An account of a lynching that took place in New York in 1892, forcing the North to reckon with its own racism
On June 2, 1892, in the small, idyllic village of Port Jervis, New York, a young Black man named Robert Lewis was lynched by a violent mob. The twenty-eight-year-old victim had been accused of sexually assaulting Lena McMahon, the daughter of one of the town's well-liked Irish American families.
The incident was infamous at once, for it was seen as a portent that lynching, a Southern scourge, surging uncontrollably below the Mason-Dixon Line, was about to extend its tendrils northward. What factors prompted such a spasm of racial violence in a relatively prosperous, industrious upstate New York town, attracting the scrutiny of the Black journalist Ida B. Wells, just then beginning her courageous anti-lynching crusade? What meaning did the country assign to it? And what did the incident portend?
Today, it’s a terrible truth that the assault on the lives of Black Americans is neither a regional nor a temporary feature but a national crisis. There are regular reports of a Black person killed by police, and Jim Crow has found new purpose in describing the harsh conditions of life for the formerly incarcerated, as well as in large-scale efforts to make voting inaccessible to Black people and other minority citizens.

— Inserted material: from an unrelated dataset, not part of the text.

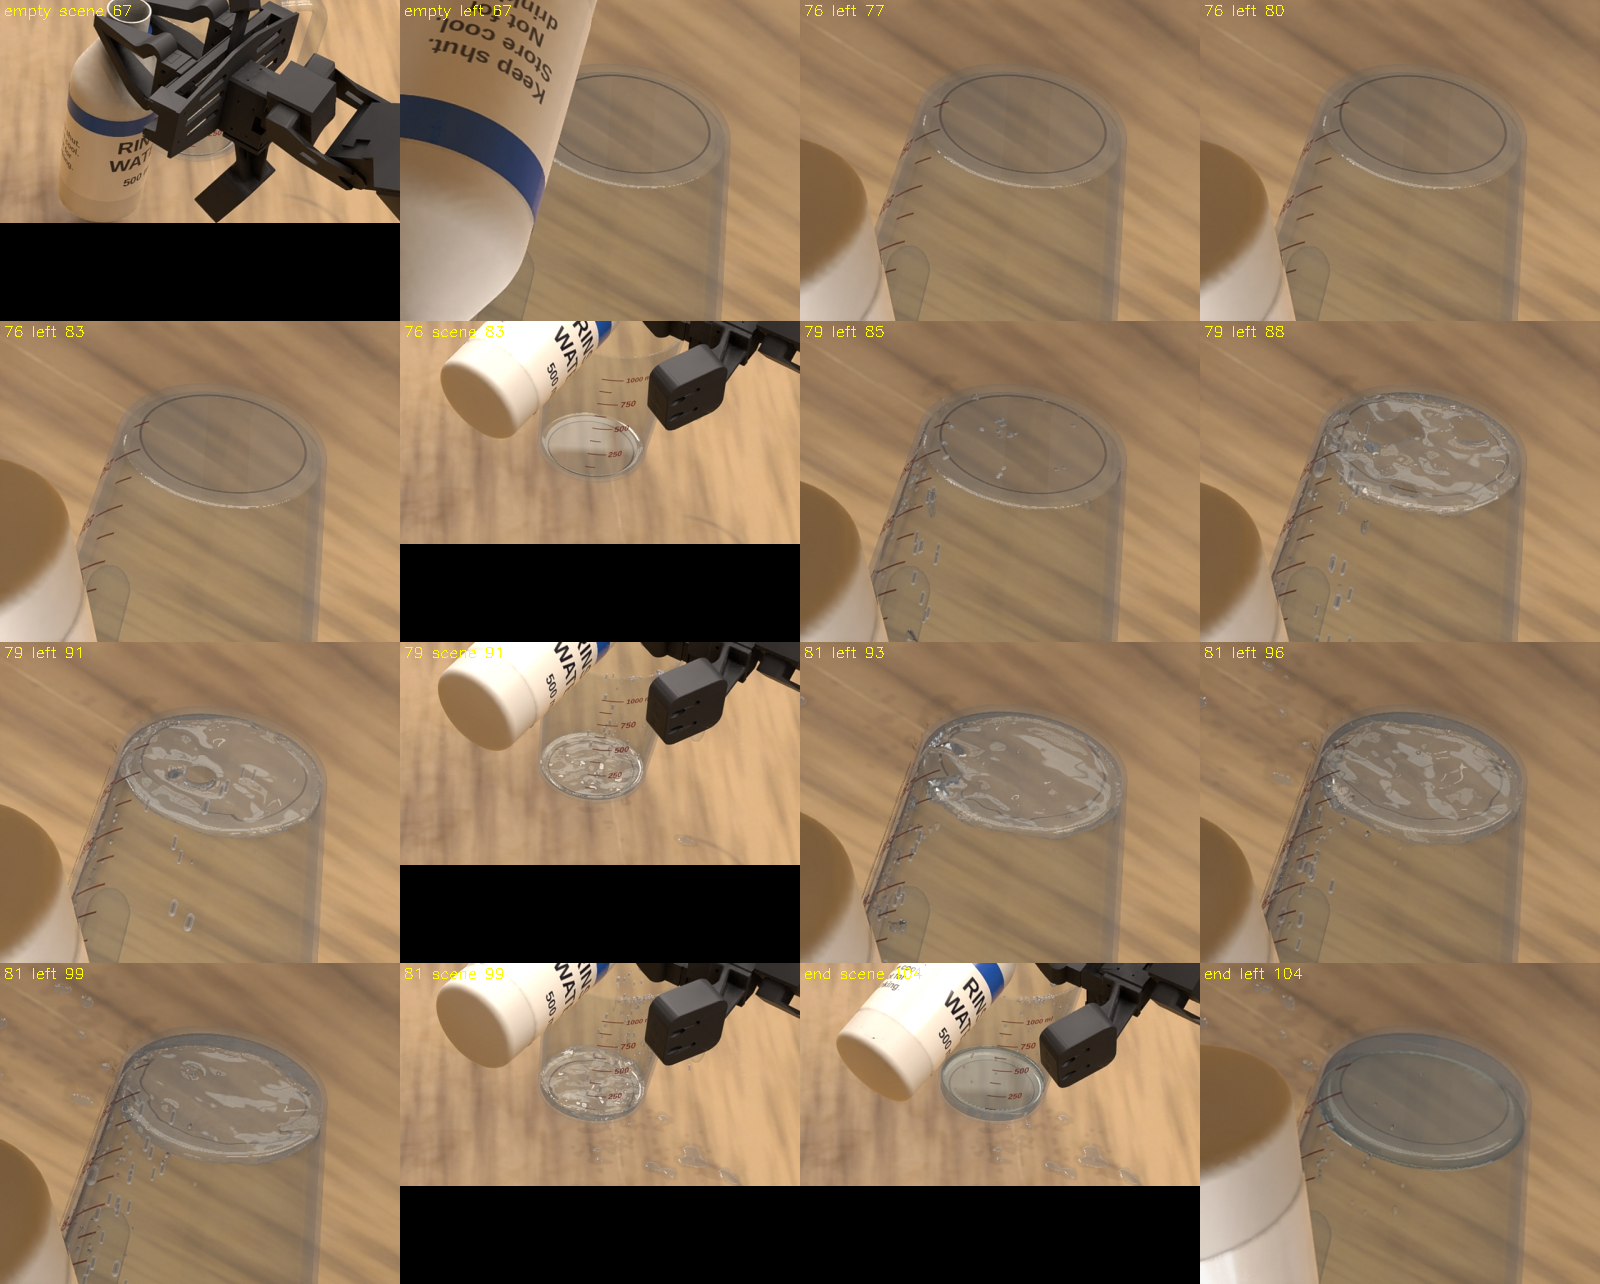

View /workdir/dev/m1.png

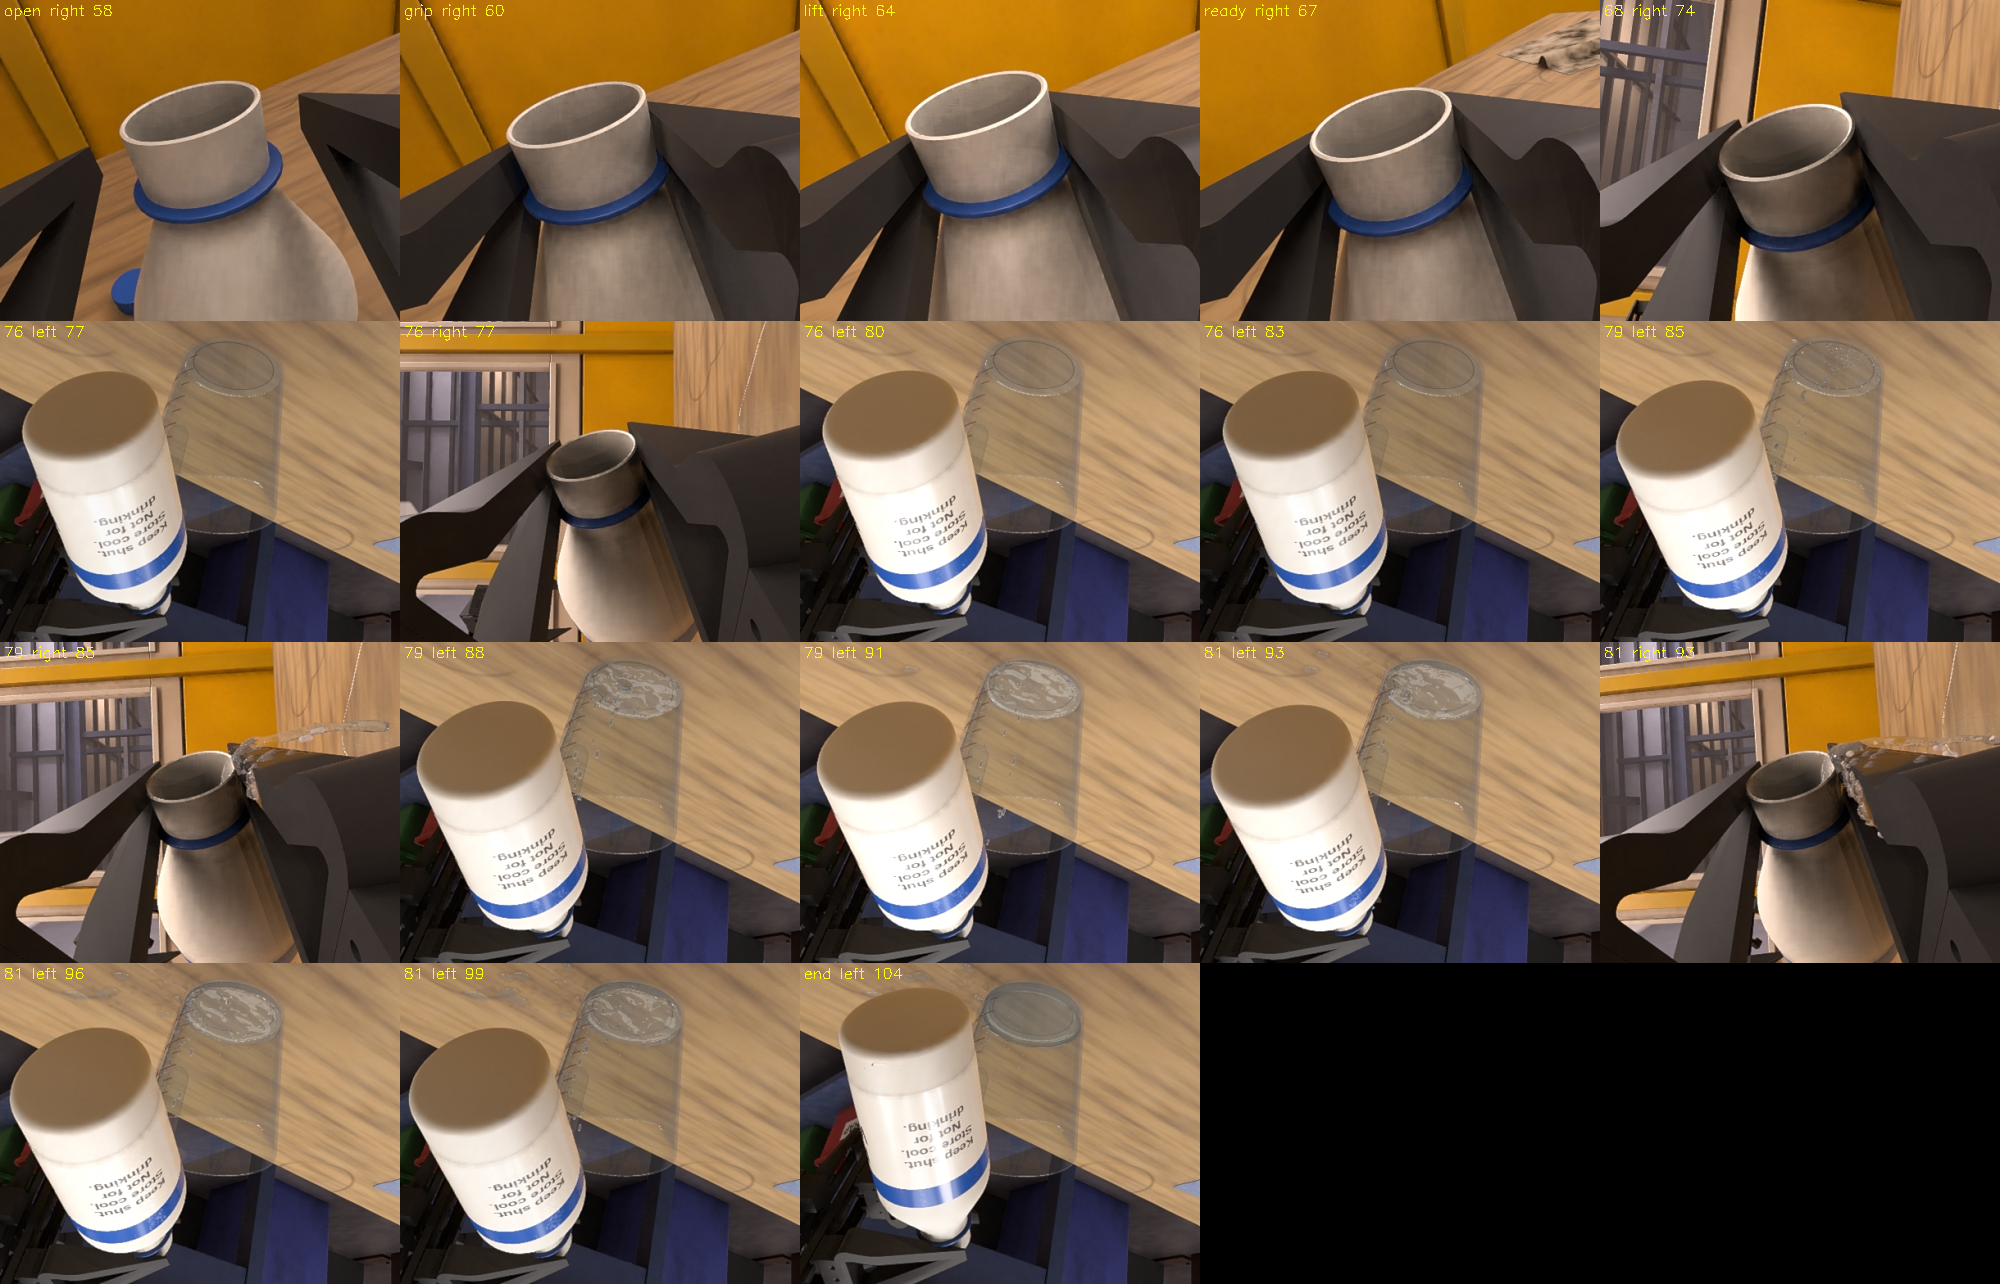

The “mobocratic spirit” that drove the 2021 attack on the U.S. Capitol—a phrase Abraham Lincoln used as early as 1838 to describe vigilantism’s corrosive effect on America—frightfully insinuates that mob violence is a viable means of effecting political change. These issues remain as deserving of our concern now as they did a hundred and thirty years ago, when America turned its gaze to Port Jervis.
An alleged crime, a lynching, a misbegotten attempt at an official inquiry, and a past unresolved. In A Lynching at Port Jervis, the acclaimed historian Philip Dray revisits this time and place to consider its significance in our communal history and to show how justice cannot be achieved without an honest reckoning.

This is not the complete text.